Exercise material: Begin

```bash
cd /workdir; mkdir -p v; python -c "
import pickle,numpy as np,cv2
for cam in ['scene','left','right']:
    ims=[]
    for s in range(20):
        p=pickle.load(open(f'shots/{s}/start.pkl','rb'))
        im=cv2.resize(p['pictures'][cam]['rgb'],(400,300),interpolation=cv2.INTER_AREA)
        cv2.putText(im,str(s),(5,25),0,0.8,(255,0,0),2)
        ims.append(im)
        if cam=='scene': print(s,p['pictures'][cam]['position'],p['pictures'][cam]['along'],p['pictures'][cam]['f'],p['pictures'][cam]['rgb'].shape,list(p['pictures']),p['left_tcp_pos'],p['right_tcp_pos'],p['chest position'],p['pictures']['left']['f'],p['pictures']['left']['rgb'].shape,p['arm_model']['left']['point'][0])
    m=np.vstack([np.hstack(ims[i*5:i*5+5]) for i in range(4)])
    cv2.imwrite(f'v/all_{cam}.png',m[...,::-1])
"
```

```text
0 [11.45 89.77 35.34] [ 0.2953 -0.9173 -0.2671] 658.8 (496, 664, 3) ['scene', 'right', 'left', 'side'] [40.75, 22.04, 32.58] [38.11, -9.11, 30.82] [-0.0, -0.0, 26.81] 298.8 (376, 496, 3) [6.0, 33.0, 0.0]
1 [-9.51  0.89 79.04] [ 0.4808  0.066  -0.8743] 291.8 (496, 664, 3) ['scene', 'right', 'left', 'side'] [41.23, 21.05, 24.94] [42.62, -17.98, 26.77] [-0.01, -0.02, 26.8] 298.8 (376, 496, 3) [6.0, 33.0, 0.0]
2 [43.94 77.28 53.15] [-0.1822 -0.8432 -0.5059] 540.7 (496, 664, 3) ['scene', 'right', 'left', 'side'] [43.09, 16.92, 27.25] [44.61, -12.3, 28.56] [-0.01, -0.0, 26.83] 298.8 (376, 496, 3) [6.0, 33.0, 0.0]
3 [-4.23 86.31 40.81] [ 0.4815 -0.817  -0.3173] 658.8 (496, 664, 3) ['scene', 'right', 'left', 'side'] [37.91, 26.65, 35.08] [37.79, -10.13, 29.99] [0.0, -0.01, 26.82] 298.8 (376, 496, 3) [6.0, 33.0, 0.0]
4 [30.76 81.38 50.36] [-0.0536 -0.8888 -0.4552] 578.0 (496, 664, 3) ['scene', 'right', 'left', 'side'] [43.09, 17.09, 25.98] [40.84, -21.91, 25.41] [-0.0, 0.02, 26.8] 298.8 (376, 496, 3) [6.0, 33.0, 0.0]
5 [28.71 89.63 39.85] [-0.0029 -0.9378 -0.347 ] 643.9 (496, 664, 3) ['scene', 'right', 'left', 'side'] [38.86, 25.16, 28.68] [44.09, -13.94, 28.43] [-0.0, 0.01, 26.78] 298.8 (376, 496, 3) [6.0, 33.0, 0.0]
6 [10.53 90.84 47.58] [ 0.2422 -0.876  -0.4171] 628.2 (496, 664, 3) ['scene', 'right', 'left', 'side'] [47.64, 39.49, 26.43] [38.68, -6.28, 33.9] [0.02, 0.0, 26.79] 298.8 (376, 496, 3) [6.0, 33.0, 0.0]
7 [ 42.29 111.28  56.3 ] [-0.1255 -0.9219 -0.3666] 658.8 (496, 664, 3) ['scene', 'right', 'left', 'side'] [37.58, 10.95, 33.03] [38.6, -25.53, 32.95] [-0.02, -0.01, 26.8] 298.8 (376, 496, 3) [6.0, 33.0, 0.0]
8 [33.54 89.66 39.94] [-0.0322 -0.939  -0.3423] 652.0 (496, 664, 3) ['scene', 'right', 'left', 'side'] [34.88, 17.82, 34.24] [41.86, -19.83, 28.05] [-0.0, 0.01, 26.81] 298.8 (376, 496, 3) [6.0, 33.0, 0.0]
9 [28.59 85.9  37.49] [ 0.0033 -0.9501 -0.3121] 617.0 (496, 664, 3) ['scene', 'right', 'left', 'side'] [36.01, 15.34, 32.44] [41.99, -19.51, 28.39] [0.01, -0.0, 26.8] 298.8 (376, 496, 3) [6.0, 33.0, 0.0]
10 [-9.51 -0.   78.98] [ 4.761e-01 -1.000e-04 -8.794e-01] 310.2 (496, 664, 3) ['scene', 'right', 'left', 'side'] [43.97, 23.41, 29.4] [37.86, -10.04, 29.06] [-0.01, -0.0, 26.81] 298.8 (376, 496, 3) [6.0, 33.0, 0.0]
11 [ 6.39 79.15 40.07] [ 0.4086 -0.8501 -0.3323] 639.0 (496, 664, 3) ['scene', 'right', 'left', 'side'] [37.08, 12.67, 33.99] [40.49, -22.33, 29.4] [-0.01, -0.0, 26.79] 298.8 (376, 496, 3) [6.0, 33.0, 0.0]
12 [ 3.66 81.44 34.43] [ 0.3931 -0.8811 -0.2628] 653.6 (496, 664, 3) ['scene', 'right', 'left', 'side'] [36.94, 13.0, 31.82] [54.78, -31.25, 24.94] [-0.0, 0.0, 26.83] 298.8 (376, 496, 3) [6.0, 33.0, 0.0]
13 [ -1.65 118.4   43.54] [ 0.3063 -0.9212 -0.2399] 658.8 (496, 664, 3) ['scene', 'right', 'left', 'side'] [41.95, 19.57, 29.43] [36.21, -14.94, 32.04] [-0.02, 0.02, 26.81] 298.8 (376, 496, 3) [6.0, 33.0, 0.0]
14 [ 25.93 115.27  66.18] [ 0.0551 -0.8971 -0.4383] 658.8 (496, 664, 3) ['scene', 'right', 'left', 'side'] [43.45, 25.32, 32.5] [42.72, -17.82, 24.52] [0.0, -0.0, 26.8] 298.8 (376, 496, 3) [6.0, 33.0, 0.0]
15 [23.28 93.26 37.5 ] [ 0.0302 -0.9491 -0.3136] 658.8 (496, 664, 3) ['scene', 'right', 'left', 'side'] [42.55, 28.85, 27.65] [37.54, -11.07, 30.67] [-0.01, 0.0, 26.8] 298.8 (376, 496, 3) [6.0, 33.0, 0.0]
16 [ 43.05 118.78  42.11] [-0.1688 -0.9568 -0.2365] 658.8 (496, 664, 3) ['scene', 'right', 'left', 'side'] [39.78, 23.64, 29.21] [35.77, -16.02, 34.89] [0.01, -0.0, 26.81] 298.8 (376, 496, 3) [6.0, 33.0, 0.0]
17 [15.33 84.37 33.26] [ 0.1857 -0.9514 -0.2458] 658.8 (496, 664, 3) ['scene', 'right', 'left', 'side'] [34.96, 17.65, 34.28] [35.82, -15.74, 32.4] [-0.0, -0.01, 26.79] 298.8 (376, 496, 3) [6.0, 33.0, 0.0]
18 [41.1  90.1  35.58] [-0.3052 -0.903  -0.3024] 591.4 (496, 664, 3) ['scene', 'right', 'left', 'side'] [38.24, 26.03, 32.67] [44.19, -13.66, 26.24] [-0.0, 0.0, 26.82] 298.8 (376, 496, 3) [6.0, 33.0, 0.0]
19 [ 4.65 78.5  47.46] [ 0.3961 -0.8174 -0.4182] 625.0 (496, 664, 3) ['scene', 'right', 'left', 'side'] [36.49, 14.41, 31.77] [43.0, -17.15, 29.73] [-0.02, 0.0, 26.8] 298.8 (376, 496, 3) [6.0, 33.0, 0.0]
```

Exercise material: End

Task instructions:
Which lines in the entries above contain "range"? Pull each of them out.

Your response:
    for s in range(20):
    m=np.vstack([np.hstack(ims[i*5:i*5+5]) for i in range(4)])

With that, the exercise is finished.